Thymic malignancies are rare epithelial tumors that may be aggressive and difficult to treat.1 Thymomas are usually localized to the anterior mediastinum and are frequently eligible for upfront surgical resection, which is the mainstay of the curative-intent treatment.1 However, approximately 30% of patients present with an advanced tumor at the time of diagnosis, with invasion of neighboring organs, dissemination to the pleura, the pericardium, or less frequently extrathoracic organs. In such cases, chemotherapy has been used both to reduce the tumor burden—possibly allowing subsequent surgery or radiotherapy—and to achieve prolonged disease control. Recurrence after resection may be similarly treated with chemotherapy. Thymic carcinomas, although rare, are usually already advanced at the time of presentation, and systemic therapy is important for almost all of these patients.

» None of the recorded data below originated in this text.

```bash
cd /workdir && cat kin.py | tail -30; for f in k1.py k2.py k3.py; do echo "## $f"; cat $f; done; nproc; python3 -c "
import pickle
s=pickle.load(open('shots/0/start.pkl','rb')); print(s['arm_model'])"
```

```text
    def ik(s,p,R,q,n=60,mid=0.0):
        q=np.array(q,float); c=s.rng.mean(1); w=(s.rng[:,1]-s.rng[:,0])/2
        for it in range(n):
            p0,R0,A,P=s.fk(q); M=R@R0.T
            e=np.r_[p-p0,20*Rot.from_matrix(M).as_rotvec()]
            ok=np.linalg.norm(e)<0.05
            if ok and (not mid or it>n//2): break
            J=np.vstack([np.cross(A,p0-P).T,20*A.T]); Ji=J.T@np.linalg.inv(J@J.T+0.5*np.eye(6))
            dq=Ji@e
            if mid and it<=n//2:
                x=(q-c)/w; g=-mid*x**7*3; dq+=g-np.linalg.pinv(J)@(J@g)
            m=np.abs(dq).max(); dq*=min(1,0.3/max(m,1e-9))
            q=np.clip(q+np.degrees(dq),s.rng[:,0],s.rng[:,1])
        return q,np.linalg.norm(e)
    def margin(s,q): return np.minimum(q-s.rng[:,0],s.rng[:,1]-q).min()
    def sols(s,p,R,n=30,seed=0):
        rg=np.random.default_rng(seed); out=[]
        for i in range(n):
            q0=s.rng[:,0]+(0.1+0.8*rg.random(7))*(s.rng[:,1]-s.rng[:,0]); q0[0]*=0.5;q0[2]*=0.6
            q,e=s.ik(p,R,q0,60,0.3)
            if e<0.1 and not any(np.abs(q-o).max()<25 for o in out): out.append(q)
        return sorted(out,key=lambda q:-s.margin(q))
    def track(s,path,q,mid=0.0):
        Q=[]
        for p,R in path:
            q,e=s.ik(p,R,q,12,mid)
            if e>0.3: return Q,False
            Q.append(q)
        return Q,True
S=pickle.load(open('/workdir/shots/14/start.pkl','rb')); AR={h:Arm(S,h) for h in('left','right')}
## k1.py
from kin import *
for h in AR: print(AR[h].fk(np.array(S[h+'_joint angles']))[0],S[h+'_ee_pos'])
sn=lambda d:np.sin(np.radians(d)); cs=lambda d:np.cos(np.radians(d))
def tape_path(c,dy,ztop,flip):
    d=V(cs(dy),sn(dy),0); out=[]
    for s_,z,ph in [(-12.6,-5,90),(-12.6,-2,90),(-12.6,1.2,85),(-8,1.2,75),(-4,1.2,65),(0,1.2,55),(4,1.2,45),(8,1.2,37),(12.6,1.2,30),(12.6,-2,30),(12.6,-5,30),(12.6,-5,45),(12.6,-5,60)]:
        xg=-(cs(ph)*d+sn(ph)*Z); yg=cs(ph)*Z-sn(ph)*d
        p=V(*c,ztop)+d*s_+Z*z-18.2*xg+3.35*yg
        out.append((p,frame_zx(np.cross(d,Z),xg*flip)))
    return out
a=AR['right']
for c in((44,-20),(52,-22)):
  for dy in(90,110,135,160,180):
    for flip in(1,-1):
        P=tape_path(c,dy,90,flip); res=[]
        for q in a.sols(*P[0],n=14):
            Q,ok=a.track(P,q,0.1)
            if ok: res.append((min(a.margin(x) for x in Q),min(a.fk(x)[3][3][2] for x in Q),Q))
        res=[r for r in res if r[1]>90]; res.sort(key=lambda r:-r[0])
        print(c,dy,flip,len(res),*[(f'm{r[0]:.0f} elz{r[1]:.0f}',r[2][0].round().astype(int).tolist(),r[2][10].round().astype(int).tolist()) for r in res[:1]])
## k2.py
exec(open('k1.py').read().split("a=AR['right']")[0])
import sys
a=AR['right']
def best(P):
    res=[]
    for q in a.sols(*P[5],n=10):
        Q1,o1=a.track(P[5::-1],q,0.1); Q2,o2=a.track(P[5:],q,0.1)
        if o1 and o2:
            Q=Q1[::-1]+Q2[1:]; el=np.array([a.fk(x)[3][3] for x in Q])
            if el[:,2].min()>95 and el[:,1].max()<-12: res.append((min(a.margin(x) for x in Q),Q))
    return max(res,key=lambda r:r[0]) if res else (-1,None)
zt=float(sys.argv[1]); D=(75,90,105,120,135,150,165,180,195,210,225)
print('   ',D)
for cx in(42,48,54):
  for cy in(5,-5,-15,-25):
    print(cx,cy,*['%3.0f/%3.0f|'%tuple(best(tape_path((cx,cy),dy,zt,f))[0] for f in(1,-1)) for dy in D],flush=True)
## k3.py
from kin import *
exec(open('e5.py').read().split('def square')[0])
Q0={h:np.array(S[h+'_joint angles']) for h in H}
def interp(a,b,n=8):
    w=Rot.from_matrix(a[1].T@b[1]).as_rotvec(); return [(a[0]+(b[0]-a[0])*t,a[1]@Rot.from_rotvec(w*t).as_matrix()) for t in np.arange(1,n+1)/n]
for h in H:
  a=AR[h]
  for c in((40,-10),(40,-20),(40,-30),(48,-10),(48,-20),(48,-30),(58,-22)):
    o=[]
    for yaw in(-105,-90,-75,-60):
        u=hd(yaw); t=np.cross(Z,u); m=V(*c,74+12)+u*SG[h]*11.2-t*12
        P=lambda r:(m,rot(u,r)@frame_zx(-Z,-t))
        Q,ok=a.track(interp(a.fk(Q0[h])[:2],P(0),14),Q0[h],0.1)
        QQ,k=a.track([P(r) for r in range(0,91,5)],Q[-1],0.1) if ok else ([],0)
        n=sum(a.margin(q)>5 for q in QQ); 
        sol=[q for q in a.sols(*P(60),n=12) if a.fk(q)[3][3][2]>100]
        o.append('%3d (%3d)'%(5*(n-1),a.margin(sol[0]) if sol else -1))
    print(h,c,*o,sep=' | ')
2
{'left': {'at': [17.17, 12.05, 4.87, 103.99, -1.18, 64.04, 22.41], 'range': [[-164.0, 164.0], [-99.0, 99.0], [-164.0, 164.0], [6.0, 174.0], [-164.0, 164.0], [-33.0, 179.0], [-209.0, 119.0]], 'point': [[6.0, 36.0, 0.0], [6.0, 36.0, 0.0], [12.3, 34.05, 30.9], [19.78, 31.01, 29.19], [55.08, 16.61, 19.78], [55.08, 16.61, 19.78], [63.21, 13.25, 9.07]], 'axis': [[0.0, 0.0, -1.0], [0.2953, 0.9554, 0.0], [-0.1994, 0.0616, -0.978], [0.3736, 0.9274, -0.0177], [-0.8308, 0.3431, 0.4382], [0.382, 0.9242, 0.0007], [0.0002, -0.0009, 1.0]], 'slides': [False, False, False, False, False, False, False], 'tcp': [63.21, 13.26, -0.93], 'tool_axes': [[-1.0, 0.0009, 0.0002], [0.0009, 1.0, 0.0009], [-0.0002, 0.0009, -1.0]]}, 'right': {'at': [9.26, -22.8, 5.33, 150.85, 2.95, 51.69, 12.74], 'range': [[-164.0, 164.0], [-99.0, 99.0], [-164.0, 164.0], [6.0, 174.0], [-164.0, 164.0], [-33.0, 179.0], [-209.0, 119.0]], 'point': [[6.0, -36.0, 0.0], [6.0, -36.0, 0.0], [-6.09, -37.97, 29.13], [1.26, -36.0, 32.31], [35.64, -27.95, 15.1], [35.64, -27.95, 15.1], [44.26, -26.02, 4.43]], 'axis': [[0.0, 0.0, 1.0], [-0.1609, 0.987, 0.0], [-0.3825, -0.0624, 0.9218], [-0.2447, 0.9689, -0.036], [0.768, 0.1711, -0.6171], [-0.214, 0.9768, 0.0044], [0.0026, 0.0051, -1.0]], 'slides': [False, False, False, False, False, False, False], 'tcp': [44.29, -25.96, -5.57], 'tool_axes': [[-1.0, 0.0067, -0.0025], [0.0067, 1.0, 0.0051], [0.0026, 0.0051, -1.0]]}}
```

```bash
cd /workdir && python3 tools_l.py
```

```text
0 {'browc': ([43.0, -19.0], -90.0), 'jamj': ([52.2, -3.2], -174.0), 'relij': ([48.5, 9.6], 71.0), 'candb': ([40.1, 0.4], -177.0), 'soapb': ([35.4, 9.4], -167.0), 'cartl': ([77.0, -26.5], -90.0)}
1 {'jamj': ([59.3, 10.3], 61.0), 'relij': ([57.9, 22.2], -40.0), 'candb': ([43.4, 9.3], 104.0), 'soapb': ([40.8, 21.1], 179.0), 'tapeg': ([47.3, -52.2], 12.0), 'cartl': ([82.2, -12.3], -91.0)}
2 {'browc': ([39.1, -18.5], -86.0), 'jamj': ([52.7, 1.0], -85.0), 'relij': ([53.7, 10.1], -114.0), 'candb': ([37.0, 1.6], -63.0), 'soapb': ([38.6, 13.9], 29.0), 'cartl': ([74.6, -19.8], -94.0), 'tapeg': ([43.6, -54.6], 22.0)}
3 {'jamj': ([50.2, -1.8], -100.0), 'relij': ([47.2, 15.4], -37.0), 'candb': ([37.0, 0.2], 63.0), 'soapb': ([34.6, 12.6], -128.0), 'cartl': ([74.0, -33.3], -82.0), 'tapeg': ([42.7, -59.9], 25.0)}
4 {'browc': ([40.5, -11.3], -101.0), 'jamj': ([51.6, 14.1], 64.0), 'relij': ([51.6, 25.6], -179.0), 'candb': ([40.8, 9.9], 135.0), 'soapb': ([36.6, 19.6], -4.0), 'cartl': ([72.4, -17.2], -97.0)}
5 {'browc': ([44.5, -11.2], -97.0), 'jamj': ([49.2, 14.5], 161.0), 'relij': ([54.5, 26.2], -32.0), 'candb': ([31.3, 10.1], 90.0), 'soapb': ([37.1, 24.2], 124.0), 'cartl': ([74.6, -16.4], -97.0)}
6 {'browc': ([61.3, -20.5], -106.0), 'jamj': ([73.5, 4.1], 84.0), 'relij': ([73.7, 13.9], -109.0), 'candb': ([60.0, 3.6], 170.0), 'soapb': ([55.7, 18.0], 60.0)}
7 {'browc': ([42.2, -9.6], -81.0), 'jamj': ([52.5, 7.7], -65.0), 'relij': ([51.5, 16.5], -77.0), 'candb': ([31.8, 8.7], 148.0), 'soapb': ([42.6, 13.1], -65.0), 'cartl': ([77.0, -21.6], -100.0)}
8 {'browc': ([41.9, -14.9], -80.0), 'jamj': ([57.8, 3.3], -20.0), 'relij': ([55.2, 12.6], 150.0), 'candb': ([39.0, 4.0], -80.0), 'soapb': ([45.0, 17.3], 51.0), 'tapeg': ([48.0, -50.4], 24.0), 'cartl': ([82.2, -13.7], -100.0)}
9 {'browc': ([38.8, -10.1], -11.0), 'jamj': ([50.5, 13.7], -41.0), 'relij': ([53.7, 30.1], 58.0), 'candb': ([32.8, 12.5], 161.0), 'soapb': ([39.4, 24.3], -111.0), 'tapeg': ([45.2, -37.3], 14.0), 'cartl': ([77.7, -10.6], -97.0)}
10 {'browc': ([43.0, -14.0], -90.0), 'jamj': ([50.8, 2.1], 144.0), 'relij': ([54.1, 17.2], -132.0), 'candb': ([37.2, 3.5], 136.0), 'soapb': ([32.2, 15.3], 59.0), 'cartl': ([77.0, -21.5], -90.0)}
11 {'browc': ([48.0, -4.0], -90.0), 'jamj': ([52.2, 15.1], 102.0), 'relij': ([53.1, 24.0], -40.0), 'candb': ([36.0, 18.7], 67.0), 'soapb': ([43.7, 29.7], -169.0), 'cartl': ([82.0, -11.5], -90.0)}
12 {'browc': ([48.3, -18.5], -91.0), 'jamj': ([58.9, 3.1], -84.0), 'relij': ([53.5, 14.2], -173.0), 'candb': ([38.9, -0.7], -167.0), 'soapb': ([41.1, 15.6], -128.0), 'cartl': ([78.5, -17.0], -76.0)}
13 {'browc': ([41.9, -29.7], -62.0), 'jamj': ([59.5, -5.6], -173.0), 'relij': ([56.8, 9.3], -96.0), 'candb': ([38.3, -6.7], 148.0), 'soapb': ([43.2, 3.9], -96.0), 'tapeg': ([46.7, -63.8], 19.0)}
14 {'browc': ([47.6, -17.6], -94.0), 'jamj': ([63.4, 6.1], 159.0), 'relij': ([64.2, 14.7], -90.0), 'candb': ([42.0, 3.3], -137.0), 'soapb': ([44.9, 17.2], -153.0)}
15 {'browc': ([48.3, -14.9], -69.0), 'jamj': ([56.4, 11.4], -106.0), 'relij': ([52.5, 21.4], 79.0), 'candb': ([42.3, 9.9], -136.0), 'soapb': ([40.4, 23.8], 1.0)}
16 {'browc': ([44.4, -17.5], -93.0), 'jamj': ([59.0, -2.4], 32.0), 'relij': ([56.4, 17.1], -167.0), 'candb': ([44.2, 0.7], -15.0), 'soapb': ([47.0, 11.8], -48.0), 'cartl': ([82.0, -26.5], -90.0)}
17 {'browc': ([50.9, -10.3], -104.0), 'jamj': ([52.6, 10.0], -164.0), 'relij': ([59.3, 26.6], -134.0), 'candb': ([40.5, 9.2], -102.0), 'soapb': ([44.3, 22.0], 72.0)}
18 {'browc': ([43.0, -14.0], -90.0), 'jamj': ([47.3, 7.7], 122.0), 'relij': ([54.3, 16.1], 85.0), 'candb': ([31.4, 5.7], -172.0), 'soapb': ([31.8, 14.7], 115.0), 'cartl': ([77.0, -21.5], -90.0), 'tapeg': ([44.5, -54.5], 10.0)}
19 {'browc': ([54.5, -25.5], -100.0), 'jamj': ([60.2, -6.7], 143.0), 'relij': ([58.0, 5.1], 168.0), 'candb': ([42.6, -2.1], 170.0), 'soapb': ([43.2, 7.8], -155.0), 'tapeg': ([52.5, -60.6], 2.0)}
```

Knowledge regarding chemotherapy for thymic tumors has mainly been based on retrospective series,2–9 although several prospective trials have also been conducted.10–21 These studies have clearly demonstrated the chemosensitivity of thymoma, and to a lesser extent thymic carcinoma, to various cytotoxic agents and combinations. However, details of patient selection are often lacking (either disease extent or general condition), and the intent of the treatment sequence is often vague. Adoption of a common language and definition of terms is crucial for the International Thymic Malignancies Interest Group (ITMIG) effort to develop a international prospective database of thymic tumors. The article by Huang et al.22 provides definitions for survival and endpoints for recurrences assessment and discusses how to measure response to treatment. Herein, we discuss additional points with regard to chemotherapy, including treatment sequence, general modalities, and impact of corticosteroids.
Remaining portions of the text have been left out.